The ongoing dispute over sales tax money the City of Bloomington and Town of Normal are sharing with McLean County government has additional layers of tension and uncertainty.

A great deal of the public focus so far has been on the unspent mental health money in the Mental Health and Public Safety fund. Another approved use of money from the decade-old agreement is to replace an aging electronic record management system that integrates information for the courts, law enforcement, and other stakeholders. There has been a lot of unhappiness about that project too.

The aging suite of programs called the county's Electronic Justice System, or EJS, has tied together 14 McLean County police agencies, prosecutors, court services, circuit clerk, juvenile probation, and the coroner’s office with a common set of records and access. It also uses software that’s no longer supported and contains security vulnerabilities.

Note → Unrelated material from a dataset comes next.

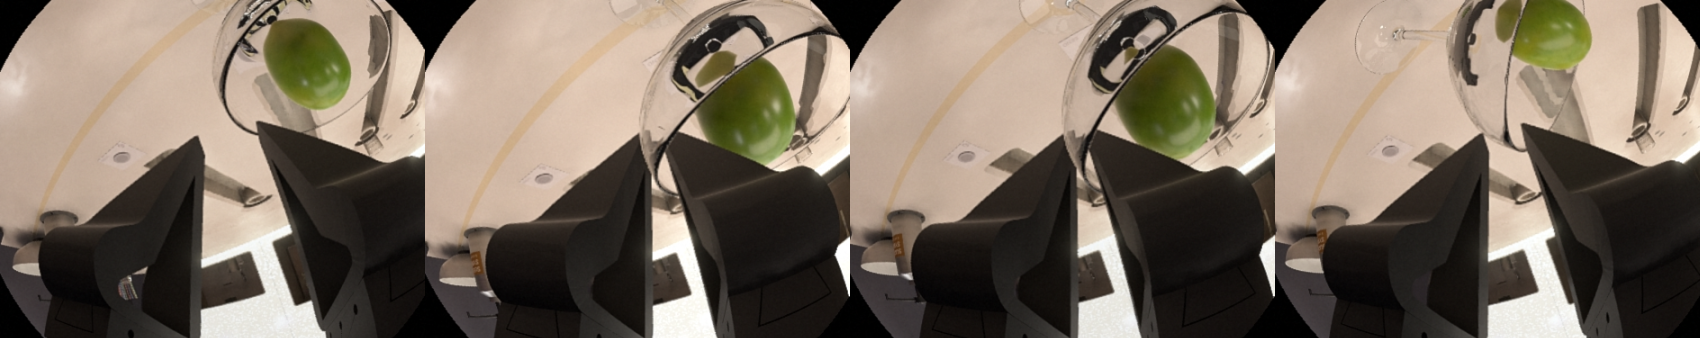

The process to replace it started a few years after the parties signed the sales tax sharing agreement. All stakeholders acknowledge it hasn't gone well.

“This was years in the making. And a year longer than it probably should have been,” said McLean County Sheriff Matt Lane.

Caliber

Lane said 18-24 months is the industry standard to a new system up and going. This took five years. Some of that delay was from the pandemic. Some of that was the challenge of getting many stakeholders together and coordinating deliberations. Lane said some of the delay is on the county.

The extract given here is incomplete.